Он расспрашивал меня далее, а я неожиданно для себя выкладывал все: как полагал, что в склянке пуповина, пока емкость не разбилась; как Киннон разъяснил мне мою ошибку. Как я рассказал ему о моих страхах и он заверил, что я помешался. Как я настаивал, что хочу узнать правду. Как он посоветовал поехать в Лондон и найти специалиста.
– Вы правильно выбрали место, молодой человек, – ободряюще прошептал доктор Скрэби, делая с меня серию набросков в записной книжке. – Можете довериться мне полностью.
Какое облегчение.
– Вы говорите, приемный отец не желает вас видеть? – переспросил доктор Скрэби, когда я закончил повествование о переезде Пастора Фелпса в Лечебницу для Духовно Страждущих в Фишфорте.
– Именно так, сэр, – понурился я.
– Мне так… грустно это слышать, – задумчиво произнес он. – И никто даже не подозревает, что вы здесь, в этом доме? Со мной?
– Нет, сэр. С чего бы?
– Не с чего. Совершенно. Бедный мой юноша. Никаких родственников? Друзей? Вы здесь совсем – один?
Похоже, для него это было важно, хоть я и не понимал, почему.
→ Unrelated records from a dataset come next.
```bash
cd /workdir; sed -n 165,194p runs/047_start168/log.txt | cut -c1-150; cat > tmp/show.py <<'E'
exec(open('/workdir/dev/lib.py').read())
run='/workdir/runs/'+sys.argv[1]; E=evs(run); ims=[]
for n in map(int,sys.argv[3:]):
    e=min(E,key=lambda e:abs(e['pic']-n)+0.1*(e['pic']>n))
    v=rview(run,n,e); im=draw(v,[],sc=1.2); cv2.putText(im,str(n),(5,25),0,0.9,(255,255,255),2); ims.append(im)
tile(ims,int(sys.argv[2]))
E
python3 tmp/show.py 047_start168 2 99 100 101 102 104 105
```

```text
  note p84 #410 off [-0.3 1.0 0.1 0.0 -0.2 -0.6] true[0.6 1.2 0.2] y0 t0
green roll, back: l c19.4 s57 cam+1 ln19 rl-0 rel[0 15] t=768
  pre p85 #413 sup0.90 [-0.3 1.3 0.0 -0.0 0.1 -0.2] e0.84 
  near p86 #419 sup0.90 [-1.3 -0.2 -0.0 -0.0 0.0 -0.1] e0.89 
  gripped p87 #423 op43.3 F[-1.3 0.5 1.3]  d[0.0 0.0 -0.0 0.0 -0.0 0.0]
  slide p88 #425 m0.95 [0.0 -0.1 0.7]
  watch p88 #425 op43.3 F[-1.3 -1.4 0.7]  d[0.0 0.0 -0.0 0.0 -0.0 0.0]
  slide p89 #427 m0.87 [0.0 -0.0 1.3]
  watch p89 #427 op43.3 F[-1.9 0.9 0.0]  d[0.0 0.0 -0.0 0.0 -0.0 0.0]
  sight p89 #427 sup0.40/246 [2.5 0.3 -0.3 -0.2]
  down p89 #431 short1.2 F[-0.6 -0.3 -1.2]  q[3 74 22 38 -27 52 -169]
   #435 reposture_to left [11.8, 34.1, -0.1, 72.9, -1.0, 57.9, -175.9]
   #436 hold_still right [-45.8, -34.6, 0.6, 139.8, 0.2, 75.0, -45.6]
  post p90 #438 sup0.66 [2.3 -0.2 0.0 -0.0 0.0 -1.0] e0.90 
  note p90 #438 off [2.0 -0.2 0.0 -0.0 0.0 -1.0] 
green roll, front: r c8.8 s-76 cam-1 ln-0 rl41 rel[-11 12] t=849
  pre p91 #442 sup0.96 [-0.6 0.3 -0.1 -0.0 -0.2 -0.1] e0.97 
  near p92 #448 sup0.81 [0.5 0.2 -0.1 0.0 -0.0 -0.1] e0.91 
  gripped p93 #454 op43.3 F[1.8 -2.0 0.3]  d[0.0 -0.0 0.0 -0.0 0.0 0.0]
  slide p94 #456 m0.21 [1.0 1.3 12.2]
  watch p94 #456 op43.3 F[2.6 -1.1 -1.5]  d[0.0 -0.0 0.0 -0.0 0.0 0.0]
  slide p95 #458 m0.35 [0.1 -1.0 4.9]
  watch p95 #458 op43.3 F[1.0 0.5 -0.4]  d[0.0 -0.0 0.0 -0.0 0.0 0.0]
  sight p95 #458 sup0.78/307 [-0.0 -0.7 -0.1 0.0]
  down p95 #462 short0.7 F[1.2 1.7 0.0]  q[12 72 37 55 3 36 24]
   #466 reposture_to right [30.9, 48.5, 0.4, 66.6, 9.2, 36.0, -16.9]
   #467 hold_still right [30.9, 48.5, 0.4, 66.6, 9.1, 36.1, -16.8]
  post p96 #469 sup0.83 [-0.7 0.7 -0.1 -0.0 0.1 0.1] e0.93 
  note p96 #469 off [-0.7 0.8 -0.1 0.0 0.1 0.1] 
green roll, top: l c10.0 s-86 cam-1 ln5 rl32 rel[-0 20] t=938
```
– Совсем один, – подтвердил я.
Мне не понравилась эта унылая мысль, но доктор Скрэби нашел ее особенно привлекательной и принялся потирать руки – словно у теплого очага.
И наконец взволнованно выдал:
– Вы показались мне знакомым, молодой человек, как только я вас увидел.
Я удивился.
– Значит, существуют мне подобные? – спросил я, преисполнившись внезапно робкой надеждой.
– Можно сказать, да, – кивнул Скрэби. – По крайней мере, существовали. То есть, я видел похожее на вас существо. Похожее настолько близко и, согласно моим записям, точно в анатомическом плане… – Он подошел к столу и вытащил записную книжку, испещренную набросками и измерениями. А затем продолжил: – Вы слышали о животном под названием мартышка-джентльмен? Вымершем примате из Марокко?
– Нет, – откликнулся я. И почему мое сердце вдруг резко ушло в пятки, словно свинцовое грузило?
– Вы напоминаете это существо, молодой человек.
Я нажал клавишу, открывая картинку с CD-ROMa, и подождал, когда появится трехмерное изображение. Так животное увидел художник. К изображению прилагалась гравюра, выполненная в 1843 году натуралистом, который посетил последнего живого представителя вида в Зоологическом саду Могадора, Марокко. У меня перехватило дыхание. На ней изображалась обезьяна – она стояла, уперев руки в бедра в вызывающей, пугающе человеческой позе за прутьями огромной клетки.
– Это он! – завопил я. – Это он, еб твою мать!
– Выбирайте лексику! – одернул меня мужчина в лиловом спортивном костюме. Жидкое тесто уже поднялось по лестнице и теперь хлебало из банок колу и показывало друг на друге приемы карате, махая ногами в увесистых кроссовках. – Вокруг дети, – продолжал учитель. – Если не можете не выражаться, нечего приходить сюда в школьные часы.
– Сожалею, – солгал я, отчаянно желая от него отделаться. Он пялился на меня как на какого-то педофила. Наконец он свалил, таща за собой хвост из подопечных, словно педагогическая медуза, и я вернулся к тексту, сопровождавшему гравюру. Мартышка-джентльмен оказался необычным видом, озадачивавшим натуралистов того времени. Необычайно похож на человека, мозг больше, чем у Homo Sapiens, веселый темперамент.
Полигамный по природе.
Слово «полигамный» заставило меня задуматься. В голове опять всплыли фразы из чудаковатого трактата доктора Айвенго Скрэби, и мозги зажужжали.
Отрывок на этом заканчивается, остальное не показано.